Consumer Groups Decry 'Dot-US' Policies 16
JThaddeus writes: "The Washington Post reports that
nonprofits are complaining about how NeuStar Inc. registered '.us' names on a first-come, first-served basis. 'While NeuStar did set aside some generic names, such as parks.us and kids.us, several nonprofit groups accused the company of making those decisions arbitrarily.' Some of these names have policy implications."
It's not the policy so much as the approach (Score:3, Informative)
That is, until I found out that you had to "bid" for the names, paying a nonrefundable "bidding" fee up front, regardless of whether or not you "won" the "auction." I'm using the bid and auction terms loosely here, because even though that's how it was hyped to the public, it wasn't an auction at all. It was, as mentioned, more of a first-come, first-serve situation. Except in the case of generic names like business.us, there really wasn't any true bidding taking place.

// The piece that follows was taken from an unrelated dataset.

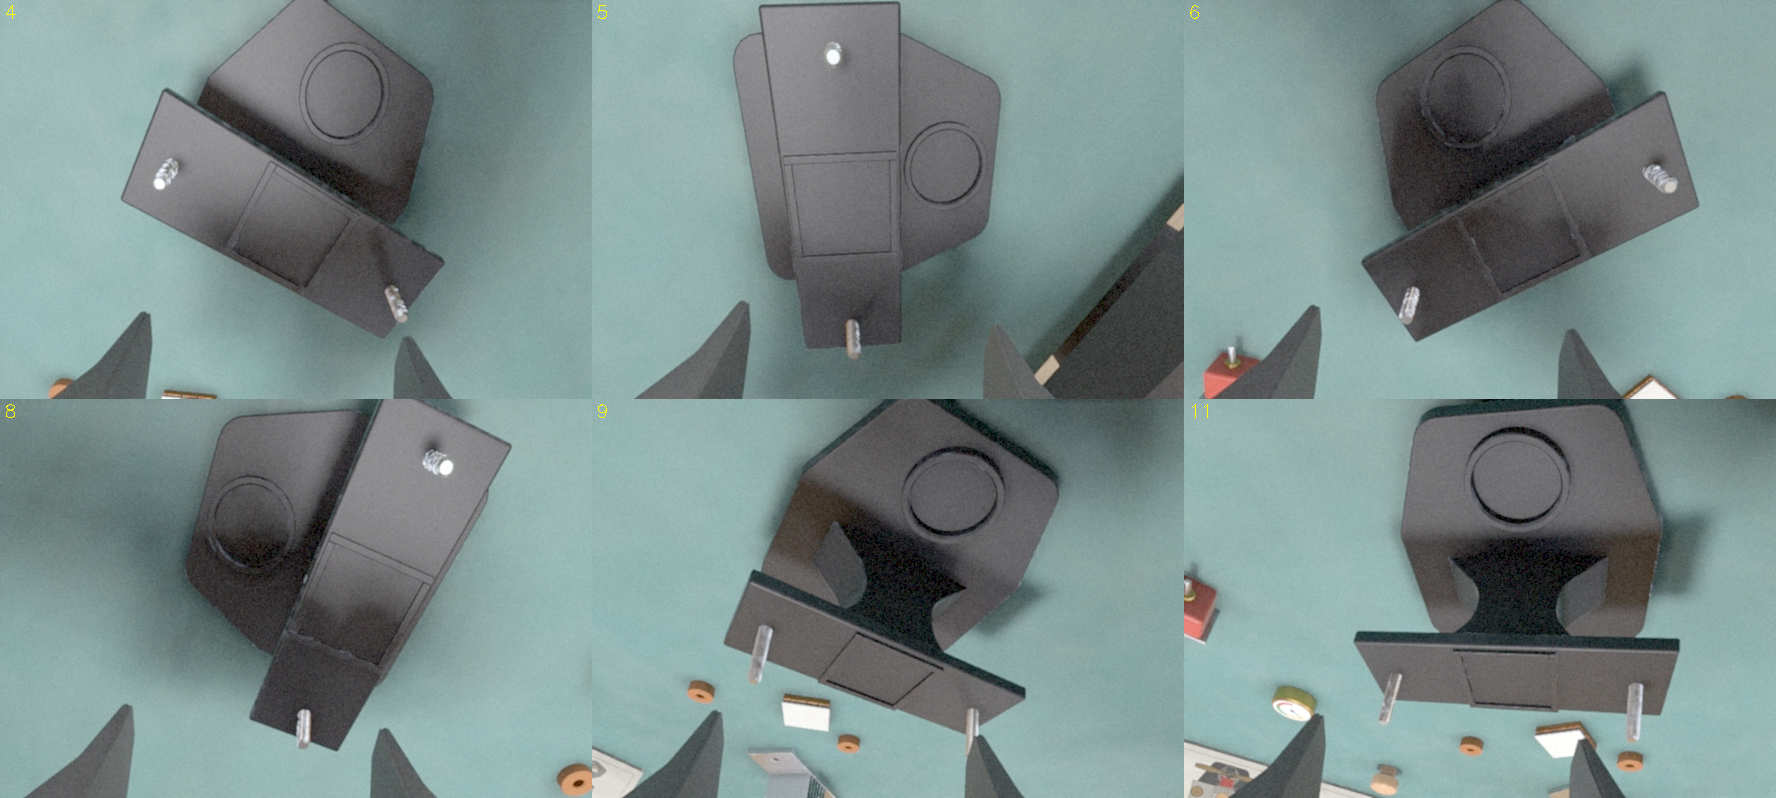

What ticks me off is that NeuStar (and the registrars) conned everyone into believing that this was truly going to be an auction. The incessant spam I got from Dotster - who I've never used as a registrar, and never will thanks to their
If people had known ahead of time that it was first-come, first-serve, nobody would have put up the bidding fees. The whole thing was basically a big scam to get people to spend money that they didn't need to spend, since paying the bidding fee didn't give you any benefit.
Fuck NeuStar and fuck Dotster.
Re:It's not the policy so much as the approach (Score:2, Informative)
Of course, if you had actually read www.nic.us, you would have known all this.